Not to be calloused (even though I am, severely, on my inner thighs from so much blading), but the world is going to be such a better place once all the grandparents are dead. We will be finally able to get down to all that stuff Martin King dreamed about. Like, the kids holding hands on a mountaintop thing and kissing or whatever. We will finally be able to have a Christmas Eve that doesn’t involve shouting the word “coons!” at the neighbors (who aren’t even black, they are from Pakistan.)

Now, I’m not saying that you should kill your grandparents. At all. Especially not by, like, smothering them with tempurpedic pillows during one of the 18 hours a day that they are asleep. Or by cutting the brake lines on their electric wheelchairs.
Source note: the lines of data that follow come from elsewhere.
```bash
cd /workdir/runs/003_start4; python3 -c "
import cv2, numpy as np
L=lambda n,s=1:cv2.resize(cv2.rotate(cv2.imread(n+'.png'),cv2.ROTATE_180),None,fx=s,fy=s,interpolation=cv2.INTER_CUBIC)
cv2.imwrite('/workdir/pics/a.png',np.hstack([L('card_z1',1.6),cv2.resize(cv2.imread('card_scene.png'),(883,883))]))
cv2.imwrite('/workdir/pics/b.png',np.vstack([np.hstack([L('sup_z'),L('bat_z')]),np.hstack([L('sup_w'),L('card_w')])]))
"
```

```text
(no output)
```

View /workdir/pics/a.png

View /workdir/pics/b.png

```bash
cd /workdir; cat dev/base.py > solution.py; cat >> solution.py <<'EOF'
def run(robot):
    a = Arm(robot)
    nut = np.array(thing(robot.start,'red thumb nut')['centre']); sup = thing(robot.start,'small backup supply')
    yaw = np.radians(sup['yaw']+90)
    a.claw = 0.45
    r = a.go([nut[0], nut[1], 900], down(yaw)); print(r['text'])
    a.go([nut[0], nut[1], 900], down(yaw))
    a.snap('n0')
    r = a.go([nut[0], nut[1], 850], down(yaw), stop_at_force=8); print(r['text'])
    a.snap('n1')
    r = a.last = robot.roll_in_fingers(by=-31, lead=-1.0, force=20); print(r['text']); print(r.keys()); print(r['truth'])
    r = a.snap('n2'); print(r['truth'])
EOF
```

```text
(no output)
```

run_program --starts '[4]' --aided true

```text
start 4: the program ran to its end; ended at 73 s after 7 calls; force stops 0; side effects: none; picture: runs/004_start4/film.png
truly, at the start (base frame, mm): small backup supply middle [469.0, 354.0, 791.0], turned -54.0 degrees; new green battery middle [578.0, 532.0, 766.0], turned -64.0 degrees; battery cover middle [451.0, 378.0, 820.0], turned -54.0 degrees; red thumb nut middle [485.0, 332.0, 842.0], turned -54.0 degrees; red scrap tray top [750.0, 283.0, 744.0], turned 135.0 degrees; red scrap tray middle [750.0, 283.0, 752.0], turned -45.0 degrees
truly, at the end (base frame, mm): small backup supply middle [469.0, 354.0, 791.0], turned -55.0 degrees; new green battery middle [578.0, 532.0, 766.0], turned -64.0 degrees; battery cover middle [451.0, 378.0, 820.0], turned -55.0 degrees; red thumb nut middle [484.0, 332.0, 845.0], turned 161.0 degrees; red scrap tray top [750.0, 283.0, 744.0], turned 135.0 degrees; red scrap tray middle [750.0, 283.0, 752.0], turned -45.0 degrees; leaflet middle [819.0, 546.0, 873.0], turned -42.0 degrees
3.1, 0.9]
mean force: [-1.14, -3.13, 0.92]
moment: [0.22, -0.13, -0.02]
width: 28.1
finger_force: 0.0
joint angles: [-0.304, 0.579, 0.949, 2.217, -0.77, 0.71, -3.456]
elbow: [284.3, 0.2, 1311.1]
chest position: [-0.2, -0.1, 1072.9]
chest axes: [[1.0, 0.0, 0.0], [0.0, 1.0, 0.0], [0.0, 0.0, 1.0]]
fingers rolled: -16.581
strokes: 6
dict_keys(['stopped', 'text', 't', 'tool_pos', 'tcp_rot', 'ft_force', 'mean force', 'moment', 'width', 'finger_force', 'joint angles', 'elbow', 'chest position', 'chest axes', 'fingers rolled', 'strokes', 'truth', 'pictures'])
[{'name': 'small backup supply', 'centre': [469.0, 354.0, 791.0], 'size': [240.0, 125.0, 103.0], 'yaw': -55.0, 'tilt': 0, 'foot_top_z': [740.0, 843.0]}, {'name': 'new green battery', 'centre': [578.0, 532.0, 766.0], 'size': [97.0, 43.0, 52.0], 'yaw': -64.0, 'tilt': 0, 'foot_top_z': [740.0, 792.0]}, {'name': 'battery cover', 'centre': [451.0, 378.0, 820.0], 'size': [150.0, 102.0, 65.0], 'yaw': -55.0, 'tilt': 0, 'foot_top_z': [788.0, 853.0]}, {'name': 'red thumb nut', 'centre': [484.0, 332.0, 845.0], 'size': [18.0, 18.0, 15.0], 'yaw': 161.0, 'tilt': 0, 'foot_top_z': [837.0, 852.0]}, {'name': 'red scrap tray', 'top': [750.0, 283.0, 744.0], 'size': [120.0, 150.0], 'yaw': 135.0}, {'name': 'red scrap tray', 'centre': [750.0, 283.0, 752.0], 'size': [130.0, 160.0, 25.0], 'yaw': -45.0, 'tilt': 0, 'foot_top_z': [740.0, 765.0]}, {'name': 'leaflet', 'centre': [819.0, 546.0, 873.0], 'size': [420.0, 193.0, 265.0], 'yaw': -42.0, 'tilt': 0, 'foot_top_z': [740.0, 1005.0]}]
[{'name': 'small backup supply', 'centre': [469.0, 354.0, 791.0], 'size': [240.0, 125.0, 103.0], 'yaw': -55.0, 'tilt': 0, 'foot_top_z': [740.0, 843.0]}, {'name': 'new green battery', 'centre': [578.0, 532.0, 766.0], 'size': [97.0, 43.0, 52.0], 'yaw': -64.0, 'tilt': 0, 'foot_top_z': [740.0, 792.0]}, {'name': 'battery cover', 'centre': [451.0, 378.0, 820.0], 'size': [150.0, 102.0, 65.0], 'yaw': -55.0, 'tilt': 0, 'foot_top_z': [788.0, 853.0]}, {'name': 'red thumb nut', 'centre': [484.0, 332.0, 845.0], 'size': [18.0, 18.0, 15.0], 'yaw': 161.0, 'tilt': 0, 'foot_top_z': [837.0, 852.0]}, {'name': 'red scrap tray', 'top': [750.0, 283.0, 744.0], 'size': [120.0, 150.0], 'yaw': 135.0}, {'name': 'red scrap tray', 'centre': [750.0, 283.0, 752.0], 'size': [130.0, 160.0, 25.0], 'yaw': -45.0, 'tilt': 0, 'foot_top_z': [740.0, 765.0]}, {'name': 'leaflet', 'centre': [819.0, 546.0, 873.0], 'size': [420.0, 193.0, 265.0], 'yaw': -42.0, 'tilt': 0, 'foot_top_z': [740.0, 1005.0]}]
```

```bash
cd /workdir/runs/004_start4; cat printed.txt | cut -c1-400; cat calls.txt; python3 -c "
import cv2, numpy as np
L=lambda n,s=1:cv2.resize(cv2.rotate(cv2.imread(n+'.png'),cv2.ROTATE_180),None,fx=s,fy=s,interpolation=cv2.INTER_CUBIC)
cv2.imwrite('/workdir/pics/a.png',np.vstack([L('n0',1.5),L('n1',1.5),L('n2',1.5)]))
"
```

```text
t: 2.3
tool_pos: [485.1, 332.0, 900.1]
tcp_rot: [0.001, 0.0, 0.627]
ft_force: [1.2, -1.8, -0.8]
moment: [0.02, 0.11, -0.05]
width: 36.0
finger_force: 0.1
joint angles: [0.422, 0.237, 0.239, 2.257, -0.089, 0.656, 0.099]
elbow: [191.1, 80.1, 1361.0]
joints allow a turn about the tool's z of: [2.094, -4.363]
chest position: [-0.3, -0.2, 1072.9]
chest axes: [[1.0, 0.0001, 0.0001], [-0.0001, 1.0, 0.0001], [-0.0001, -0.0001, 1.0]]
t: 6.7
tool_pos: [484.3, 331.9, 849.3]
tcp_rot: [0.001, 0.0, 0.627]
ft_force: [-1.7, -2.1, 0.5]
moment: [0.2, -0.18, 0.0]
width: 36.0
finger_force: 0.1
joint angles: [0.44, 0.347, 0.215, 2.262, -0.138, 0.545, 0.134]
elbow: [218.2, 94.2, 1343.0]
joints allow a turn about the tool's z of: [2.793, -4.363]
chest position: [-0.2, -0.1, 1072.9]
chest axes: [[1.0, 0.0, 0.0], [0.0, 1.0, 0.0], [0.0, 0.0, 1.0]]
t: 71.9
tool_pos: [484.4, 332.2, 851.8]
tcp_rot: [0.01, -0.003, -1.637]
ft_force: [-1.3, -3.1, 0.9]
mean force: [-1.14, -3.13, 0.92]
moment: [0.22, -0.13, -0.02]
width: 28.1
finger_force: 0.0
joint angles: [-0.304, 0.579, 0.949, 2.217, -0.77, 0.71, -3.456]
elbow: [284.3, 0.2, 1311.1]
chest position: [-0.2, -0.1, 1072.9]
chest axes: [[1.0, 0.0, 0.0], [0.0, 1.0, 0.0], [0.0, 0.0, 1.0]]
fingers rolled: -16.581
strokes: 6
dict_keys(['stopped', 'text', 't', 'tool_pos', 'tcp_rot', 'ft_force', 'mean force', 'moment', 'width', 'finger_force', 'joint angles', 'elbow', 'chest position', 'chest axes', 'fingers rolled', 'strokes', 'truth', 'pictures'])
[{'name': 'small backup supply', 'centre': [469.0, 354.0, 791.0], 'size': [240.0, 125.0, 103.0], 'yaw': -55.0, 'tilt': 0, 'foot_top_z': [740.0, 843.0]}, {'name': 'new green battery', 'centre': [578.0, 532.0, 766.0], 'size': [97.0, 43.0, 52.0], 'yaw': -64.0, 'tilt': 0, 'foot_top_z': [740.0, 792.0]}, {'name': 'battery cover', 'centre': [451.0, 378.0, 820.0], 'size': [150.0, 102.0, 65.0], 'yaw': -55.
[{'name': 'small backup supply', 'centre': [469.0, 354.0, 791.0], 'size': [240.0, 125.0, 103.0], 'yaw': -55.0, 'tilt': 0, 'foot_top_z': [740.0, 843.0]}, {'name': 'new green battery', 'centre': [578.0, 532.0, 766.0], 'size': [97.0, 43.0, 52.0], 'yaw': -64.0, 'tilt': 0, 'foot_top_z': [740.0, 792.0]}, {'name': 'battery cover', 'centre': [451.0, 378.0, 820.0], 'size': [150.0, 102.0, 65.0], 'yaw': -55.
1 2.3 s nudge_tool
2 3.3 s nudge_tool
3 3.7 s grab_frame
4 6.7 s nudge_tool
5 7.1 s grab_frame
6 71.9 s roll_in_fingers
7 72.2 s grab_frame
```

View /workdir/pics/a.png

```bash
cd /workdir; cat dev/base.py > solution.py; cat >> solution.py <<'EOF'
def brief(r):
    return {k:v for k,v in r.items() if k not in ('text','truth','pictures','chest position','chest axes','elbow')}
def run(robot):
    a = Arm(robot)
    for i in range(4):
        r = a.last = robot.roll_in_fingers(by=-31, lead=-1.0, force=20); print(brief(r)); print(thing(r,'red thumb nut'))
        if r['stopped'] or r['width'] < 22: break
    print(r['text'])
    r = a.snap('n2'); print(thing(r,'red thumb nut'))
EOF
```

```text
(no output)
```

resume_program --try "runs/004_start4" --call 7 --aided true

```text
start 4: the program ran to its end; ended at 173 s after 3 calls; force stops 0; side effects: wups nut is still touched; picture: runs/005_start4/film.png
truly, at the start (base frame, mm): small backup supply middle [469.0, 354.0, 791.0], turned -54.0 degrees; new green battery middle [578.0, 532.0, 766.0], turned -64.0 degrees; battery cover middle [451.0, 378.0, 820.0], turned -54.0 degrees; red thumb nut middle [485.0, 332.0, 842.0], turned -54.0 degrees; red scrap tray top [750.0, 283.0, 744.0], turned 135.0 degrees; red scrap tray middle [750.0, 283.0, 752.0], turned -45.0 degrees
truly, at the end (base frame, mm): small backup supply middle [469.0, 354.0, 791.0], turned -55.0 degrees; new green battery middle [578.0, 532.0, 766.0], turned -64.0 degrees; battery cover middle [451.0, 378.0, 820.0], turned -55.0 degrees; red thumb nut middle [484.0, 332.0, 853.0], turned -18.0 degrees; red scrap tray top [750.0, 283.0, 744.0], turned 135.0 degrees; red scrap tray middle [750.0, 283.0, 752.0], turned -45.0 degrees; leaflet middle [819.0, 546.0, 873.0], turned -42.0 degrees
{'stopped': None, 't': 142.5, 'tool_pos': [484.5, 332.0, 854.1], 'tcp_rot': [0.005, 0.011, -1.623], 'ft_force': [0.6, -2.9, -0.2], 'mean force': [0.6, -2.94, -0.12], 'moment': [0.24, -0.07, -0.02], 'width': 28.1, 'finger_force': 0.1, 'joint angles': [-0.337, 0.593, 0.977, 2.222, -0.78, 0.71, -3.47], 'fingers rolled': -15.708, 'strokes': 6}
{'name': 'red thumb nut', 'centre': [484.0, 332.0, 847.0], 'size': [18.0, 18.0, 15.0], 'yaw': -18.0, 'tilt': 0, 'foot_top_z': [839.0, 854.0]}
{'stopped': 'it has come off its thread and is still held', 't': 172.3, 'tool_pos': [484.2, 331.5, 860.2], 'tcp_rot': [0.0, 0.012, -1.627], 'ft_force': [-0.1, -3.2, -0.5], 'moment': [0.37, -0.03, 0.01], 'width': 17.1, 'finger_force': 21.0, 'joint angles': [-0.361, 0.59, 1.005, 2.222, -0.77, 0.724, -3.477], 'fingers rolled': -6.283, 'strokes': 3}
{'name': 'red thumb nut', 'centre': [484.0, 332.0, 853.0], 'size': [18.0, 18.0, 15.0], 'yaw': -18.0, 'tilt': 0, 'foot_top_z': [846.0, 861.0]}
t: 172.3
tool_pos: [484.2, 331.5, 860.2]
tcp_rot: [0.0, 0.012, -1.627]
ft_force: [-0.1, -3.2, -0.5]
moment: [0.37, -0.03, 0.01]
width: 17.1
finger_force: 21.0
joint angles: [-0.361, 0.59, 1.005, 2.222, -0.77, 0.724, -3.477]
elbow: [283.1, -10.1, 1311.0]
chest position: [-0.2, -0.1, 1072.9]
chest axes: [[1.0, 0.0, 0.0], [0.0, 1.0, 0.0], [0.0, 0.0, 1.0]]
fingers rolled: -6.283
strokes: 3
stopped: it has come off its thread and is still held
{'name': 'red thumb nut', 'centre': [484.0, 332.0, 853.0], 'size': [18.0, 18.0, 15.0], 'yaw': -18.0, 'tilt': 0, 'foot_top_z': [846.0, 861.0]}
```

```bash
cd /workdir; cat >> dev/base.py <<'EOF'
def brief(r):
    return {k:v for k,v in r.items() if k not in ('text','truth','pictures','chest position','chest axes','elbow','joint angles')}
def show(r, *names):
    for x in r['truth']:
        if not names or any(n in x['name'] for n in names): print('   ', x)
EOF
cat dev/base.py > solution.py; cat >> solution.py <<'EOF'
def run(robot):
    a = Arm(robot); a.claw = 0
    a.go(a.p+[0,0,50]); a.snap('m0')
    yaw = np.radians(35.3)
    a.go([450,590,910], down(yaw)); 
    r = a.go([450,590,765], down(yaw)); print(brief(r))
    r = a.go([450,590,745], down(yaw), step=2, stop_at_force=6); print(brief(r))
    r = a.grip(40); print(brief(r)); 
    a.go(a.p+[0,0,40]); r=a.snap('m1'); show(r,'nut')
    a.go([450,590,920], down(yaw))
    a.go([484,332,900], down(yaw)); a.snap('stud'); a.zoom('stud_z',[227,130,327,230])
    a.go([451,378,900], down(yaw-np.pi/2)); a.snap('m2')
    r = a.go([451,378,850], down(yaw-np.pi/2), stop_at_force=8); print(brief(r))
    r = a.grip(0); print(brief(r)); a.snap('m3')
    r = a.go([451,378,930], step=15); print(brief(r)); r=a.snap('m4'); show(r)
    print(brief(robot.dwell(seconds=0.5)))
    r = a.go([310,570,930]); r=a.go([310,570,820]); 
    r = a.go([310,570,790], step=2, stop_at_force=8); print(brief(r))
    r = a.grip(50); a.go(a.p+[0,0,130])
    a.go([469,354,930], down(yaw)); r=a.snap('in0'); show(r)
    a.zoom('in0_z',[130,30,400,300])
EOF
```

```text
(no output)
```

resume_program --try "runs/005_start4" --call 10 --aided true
Or by giving them a heart attack by telling them that you are moving to California to drop marijuanas and gay-marry your black boyfriend and have interracial babes galore. Mulattoes all over the place.

Or you could cover a pit full of sharpened sticks with palm leaves and dangle a photograph of Bob Newhart over it. They fall for the Newhart trap 9 out of 10 times. Then all you have to do is fill in the hole with quick dry cement and cash your inheritance check.

Or if you’re really crafty, you can rig their Jitterbugs to shoot a sharp metal rod through their ear and into their brains. Kind of like that guy in No Country for Old Men. It’s almost like, when you consider the title of the movie and all the killing and all, it’s like the Coen Brothers want us to kill our grandparents. It’s like their sending us secret messages through the guy who played opposite Big Willie Style in Men In Black. Agent K.

Again, we are in no way endorsing any of these things. All we are saying is that the world will be a better place if you did kill your grandparents. Because they’re racists.